But it appears that by giving Rum the Indians are unable to work and by refusing they will not. It is clearly apparent Indians are not the persons to [91] depend on in carrying on this business with any prospect of success sufficient to support an Establishment. It must be effected by the Company’s servants as principals, with a proper net and more men and energy than has been exerted this season, which is the most favourable that has been known for some years past 198.

Gladman remarque que les autochtones viennent camper sur le littoral afin de se procurer du blanc de béluga, de l’huile et certaines parties délicates de la chair avant de reprendre leurs quartiers d’hiver dans l’hinterland. Il sait bien que ce sont des chasseurs de caribou et non des pêcheurs de béluga qui n’auraient pas idée d’en tirer profit. D’ailleurs, ajoute-t-il, de cette contrée pierreuse, excepté le renard, la martre et la loutre, le castor est à peu près absent. De son point de vue, l’idée de convaincre les habitants de quitter leur pays pour le sud est absurde :

…The tribe of Indians to the northward of Cape Jones are mostly distinct people with different accent from those to the southward of the point and never change their usual haunts except occasionally visiting Eastmain 199.
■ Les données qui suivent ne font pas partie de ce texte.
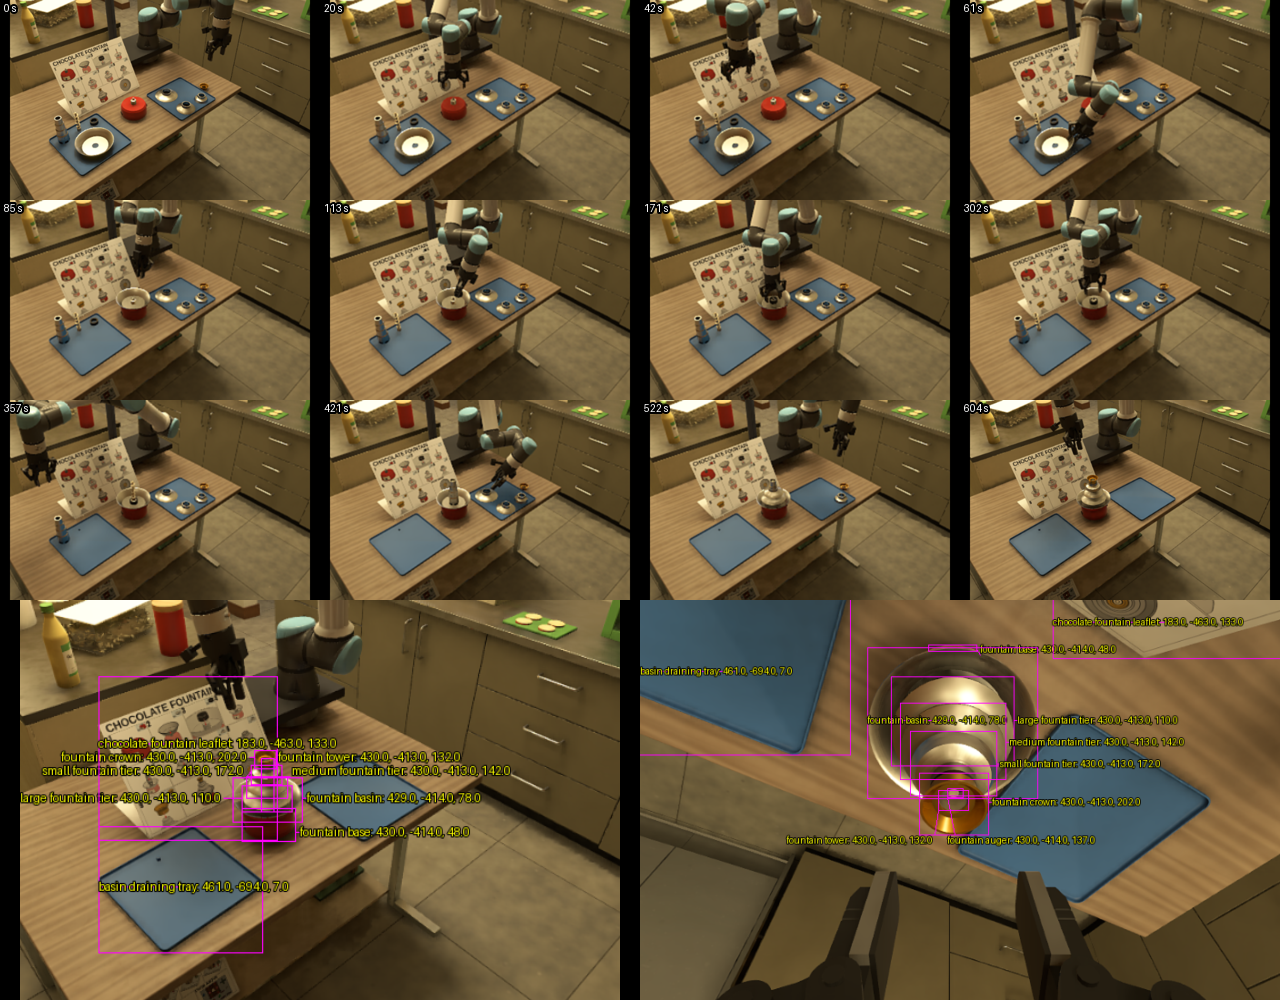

Le succès de la pêche au béluga repose sur le bon vouloir des autochtones de se plier à un exercice pour lequel ils montrent peu d’empressement, à moins qu’il ne vise leurs besoins domestiques. En conséquence, malgré le faible taux de rendement, le Comité oscille constamment entre l’interruption de l’exploitation et sa poursuite sans parvenir à prendre une décision. À ce sujet, les exposés de Gladman et d’Alder se contredisent, car ils reposent sur des perceptions opposées et sur l’esprit de compétition qui anime les deux hommes, surtout Gladman qui tire la couverture à lui sans posséder l’expérience de terrain d’Alder à Grande-Baleine, ni son abnégation. Ce dernier a vécu des hivers d’une difficulté inouïe, ce qui n’est pas le cas de Gladman qui réside dans un comptoir de loin plus confortable où l’on trouvait même dès 1807 une école destinée aux enfants métis des commis, école dont le maître n’était autre que Clouston, qui sera nommé à Grande-Rivière en 1822 200. (Mais par la suite, Eastmain, qui était devenu officiellement une factorerie en 1786, aura perdu son statut pour dépendre de Moose Factory.)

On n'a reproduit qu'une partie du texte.